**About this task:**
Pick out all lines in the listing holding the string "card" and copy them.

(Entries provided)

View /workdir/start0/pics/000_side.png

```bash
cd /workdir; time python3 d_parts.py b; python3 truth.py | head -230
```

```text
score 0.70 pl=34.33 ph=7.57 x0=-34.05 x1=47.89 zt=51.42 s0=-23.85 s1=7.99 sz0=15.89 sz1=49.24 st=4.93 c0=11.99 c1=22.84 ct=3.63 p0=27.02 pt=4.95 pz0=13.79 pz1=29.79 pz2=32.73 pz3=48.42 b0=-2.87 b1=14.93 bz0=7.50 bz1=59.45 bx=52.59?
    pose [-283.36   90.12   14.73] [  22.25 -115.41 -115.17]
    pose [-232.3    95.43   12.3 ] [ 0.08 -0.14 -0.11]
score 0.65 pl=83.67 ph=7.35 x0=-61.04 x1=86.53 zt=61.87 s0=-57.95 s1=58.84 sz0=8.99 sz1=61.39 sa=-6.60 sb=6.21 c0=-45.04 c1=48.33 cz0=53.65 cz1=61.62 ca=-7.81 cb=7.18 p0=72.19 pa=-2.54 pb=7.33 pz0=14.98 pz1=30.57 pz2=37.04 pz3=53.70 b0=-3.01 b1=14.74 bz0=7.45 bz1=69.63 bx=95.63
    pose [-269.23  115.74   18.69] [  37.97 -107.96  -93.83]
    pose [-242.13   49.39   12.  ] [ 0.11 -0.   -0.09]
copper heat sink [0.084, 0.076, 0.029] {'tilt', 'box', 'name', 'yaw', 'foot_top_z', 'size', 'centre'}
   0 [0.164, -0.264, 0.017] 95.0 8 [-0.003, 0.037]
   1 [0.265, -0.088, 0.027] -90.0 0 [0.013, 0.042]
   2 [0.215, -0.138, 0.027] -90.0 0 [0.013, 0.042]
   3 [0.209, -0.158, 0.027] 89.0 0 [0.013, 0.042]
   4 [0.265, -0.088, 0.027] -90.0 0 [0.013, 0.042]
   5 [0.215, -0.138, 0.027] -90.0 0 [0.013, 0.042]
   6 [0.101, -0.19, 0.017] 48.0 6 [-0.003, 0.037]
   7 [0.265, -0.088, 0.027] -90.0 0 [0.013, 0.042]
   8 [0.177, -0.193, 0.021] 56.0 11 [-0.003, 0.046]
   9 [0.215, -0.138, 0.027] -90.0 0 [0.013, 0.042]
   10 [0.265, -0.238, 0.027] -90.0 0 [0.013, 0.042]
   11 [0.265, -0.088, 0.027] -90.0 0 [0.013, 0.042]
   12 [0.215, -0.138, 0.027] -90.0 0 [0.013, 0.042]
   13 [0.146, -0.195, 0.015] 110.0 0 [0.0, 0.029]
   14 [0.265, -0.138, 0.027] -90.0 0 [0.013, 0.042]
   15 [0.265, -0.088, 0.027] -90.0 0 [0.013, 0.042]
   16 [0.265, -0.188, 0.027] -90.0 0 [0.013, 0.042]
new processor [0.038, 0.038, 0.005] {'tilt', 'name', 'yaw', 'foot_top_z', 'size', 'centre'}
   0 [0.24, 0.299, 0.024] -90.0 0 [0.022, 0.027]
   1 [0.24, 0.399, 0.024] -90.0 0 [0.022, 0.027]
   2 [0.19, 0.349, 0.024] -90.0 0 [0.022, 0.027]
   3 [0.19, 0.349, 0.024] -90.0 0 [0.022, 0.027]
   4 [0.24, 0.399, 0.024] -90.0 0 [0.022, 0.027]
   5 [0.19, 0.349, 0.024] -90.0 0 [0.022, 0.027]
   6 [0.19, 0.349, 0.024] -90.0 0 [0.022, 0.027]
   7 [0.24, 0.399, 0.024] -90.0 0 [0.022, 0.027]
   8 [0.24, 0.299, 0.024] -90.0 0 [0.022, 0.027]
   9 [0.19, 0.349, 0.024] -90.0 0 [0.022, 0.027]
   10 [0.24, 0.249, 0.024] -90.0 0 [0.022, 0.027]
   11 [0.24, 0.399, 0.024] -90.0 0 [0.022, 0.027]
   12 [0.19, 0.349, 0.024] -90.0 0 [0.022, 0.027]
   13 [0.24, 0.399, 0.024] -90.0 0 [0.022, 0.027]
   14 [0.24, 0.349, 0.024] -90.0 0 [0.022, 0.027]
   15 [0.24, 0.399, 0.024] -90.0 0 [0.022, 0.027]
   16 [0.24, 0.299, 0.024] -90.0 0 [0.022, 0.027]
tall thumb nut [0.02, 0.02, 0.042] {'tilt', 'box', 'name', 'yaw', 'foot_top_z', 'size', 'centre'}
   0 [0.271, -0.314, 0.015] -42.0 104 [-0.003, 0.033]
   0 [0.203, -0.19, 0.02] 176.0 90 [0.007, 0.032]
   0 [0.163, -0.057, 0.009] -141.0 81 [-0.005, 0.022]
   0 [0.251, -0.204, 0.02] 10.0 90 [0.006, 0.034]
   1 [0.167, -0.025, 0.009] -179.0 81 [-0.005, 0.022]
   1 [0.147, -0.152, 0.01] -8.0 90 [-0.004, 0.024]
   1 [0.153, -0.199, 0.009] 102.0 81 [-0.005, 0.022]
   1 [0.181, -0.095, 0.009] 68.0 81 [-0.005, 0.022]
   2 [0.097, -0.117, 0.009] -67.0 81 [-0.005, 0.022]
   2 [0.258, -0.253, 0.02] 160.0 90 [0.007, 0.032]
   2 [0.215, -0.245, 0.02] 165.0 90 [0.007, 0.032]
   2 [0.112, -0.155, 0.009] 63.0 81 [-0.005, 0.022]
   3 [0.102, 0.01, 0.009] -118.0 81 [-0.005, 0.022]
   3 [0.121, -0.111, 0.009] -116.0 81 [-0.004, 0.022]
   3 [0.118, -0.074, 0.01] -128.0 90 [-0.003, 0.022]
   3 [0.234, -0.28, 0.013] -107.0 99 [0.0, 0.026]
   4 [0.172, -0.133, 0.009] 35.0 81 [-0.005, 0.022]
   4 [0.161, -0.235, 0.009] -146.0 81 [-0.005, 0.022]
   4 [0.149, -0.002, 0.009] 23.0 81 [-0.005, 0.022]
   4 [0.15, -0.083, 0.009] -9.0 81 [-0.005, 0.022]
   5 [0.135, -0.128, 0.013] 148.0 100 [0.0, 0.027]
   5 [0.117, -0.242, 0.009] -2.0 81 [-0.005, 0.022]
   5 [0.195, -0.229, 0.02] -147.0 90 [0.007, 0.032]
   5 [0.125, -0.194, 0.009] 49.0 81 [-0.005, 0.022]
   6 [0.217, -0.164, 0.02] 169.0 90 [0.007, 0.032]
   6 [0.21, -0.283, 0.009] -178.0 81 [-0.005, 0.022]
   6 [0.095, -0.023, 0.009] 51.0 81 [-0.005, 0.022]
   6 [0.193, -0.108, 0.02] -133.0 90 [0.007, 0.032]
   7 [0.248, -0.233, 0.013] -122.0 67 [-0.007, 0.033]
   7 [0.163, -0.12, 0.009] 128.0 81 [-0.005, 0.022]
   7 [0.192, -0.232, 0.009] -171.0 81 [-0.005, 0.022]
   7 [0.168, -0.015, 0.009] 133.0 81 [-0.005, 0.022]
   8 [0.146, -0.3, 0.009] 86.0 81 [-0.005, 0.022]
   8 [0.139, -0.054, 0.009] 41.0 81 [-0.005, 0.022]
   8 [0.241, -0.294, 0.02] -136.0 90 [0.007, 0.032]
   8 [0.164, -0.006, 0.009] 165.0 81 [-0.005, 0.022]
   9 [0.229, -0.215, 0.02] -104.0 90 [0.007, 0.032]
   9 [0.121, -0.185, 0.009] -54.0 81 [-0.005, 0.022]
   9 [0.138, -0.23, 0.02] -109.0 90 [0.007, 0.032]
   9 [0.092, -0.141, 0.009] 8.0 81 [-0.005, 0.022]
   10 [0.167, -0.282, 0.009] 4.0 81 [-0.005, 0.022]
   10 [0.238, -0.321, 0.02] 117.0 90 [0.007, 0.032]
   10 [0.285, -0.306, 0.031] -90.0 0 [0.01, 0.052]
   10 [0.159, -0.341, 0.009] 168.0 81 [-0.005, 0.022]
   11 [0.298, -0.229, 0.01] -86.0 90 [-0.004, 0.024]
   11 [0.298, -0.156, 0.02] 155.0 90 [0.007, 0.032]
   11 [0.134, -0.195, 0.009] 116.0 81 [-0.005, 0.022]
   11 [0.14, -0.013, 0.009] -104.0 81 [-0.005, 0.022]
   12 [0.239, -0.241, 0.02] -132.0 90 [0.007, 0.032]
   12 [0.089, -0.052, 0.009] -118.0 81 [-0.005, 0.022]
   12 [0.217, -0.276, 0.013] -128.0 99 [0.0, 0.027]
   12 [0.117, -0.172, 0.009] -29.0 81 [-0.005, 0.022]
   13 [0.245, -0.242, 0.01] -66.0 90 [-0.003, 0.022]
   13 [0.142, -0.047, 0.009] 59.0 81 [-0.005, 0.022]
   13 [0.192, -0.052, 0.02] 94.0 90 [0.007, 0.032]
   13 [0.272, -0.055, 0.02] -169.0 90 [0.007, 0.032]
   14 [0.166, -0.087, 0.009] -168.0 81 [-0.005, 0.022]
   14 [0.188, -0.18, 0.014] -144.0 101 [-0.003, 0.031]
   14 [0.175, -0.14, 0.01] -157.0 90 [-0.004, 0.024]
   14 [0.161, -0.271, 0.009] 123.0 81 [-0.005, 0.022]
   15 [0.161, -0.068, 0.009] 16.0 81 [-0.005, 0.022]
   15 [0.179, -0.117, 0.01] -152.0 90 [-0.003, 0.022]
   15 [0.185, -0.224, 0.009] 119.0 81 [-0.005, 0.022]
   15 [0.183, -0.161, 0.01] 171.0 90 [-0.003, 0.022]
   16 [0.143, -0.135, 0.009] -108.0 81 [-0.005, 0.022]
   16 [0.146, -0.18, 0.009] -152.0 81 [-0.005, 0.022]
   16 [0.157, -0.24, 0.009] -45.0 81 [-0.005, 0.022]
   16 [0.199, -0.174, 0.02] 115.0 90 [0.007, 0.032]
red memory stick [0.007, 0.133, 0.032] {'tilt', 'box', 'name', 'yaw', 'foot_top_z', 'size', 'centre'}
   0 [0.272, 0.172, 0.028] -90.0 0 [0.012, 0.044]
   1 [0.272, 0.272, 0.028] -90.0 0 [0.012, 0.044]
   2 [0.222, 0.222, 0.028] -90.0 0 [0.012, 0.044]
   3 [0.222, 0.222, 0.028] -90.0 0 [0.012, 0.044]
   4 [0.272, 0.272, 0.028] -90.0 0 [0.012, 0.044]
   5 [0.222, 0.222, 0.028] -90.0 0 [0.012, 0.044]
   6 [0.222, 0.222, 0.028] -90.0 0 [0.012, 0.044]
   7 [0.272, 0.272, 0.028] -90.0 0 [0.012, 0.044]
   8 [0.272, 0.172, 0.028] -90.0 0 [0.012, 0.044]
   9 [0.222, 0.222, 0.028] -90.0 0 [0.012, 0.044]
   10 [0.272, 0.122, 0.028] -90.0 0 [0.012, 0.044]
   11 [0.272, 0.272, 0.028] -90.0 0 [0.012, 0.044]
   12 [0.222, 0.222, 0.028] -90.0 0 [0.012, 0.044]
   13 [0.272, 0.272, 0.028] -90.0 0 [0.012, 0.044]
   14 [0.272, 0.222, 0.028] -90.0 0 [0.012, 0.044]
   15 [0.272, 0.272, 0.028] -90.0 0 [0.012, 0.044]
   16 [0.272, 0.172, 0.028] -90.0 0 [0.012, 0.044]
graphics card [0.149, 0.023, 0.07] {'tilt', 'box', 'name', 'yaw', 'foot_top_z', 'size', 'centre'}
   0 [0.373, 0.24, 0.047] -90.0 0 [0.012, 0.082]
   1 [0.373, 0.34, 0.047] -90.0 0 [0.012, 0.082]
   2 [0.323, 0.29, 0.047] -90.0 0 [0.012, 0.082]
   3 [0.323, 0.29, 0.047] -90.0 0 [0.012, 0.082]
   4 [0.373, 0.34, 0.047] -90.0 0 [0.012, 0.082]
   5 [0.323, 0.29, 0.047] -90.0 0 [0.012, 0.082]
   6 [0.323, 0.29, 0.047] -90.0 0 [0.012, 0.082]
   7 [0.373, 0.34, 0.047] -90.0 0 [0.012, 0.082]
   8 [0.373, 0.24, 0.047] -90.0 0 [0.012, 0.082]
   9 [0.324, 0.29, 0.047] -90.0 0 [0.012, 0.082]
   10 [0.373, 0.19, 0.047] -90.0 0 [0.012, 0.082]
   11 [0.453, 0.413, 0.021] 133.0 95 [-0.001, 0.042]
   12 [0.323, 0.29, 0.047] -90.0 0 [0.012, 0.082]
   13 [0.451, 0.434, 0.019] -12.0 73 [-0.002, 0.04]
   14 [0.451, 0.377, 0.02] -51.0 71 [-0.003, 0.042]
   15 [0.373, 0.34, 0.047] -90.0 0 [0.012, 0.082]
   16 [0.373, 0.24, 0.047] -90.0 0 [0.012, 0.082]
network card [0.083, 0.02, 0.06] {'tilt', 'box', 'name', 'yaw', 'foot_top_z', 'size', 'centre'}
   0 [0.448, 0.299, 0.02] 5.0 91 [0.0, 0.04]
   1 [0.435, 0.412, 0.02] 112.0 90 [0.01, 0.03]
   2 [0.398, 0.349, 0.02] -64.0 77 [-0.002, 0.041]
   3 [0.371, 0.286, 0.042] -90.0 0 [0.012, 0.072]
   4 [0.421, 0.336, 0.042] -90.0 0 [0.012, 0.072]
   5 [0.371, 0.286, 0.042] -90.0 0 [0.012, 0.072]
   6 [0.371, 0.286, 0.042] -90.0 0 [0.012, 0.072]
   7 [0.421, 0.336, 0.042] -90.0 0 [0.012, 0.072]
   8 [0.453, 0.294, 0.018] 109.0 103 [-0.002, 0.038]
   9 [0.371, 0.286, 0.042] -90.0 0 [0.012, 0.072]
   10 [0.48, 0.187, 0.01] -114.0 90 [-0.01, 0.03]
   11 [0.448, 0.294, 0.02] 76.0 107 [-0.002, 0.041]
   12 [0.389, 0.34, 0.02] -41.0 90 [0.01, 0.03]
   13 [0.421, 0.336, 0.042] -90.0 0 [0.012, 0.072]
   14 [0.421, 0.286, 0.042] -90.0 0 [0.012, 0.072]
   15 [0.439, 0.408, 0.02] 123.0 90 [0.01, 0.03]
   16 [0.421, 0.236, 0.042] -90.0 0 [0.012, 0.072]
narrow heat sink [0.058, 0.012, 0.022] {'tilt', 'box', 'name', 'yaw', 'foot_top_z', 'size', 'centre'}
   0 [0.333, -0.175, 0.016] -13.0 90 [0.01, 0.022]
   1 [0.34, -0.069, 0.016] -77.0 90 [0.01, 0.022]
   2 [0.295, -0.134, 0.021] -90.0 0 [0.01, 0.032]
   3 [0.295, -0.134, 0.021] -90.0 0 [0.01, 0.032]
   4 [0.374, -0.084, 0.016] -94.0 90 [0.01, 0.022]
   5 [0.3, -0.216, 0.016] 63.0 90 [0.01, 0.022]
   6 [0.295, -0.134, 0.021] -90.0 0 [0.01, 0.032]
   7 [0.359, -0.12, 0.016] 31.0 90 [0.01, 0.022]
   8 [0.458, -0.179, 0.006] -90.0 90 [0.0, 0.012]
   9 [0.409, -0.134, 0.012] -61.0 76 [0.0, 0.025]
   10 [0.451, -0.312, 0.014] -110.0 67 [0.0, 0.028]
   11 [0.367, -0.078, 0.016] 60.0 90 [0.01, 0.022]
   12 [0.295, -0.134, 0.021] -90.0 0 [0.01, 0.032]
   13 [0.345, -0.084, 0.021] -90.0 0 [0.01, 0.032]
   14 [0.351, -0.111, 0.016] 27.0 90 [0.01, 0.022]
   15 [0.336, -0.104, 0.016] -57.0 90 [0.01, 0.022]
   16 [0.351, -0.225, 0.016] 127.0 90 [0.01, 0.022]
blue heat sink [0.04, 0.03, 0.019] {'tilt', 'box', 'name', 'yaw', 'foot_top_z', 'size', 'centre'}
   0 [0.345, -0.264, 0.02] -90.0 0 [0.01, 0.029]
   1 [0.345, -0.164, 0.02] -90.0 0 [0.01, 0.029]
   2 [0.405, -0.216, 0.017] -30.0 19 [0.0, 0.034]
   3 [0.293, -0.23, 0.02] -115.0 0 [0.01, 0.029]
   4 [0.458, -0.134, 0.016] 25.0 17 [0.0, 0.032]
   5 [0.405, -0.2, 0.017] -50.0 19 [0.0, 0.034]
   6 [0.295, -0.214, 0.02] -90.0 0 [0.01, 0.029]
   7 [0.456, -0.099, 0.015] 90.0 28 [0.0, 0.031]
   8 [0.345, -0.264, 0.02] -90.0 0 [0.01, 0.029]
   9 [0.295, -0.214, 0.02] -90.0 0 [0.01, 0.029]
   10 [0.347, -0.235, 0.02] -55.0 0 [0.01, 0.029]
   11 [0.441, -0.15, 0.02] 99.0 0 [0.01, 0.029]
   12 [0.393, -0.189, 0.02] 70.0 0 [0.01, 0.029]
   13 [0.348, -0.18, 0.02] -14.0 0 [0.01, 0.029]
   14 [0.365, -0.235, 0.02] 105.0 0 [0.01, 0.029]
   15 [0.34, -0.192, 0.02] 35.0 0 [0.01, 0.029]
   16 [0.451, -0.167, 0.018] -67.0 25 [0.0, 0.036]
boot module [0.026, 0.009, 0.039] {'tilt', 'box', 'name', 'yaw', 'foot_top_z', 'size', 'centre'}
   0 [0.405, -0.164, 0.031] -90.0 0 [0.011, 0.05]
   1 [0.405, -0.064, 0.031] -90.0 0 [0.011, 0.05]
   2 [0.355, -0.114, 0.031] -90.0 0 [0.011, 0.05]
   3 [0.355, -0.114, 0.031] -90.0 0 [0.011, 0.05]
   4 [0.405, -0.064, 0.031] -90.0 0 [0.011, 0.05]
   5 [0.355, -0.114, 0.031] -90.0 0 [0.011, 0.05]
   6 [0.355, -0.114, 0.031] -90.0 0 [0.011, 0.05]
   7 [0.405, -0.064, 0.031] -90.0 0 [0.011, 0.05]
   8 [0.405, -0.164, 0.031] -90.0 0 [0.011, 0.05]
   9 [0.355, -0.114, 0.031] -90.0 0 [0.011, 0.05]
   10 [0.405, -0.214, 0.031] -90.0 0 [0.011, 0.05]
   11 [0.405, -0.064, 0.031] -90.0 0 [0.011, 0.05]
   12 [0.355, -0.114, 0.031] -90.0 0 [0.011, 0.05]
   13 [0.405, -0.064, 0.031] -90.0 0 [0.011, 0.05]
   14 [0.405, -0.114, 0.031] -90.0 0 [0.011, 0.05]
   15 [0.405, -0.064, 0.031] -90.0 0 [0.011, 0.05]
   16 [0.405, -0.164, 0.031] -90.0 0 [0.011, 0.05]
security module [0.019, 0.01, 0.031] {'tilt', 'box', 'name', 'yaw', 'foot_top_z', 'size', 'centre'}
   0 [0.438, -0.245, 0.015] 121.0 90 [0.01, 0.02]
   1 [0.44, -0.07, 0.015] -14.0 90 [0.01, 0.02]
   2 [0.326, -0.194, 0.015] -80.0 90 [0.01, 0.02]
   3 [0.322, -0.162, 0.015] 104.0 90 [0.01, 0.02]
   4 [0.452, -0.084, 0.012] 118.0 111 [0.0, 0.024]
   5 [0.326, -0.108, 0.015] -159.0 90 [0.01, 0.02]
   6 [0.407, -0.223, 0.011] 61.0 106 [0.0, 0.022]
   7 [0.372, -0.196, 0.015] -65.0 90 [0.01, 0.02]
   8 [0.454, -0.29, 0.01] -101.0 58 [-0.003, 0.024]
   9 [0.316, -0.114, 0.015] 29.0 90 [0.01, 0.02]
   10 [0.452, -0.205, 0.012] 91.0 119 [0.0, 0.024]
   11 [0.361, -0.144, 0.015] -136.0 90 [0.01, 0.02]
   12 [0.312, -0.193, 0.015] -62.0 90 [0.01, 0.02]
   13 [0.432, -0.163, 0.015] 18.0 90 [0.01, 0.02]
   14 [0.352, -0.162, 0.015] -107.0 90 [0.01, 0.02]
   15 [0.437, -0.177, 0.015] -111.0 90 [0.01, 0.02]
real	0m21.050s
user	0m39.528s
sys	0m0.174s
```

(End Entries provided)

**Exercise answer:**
graphics card [0.149, 0.023, 0.07] {'tilt', 'box', 'name', 'yaw', 'foot_top_z', 'size', 'centre'}
network card [0.083, 0.02, 0.06] {'tilt', 'box', 'name', 'yaw', 'foot_top_z', 'size', 'centre'}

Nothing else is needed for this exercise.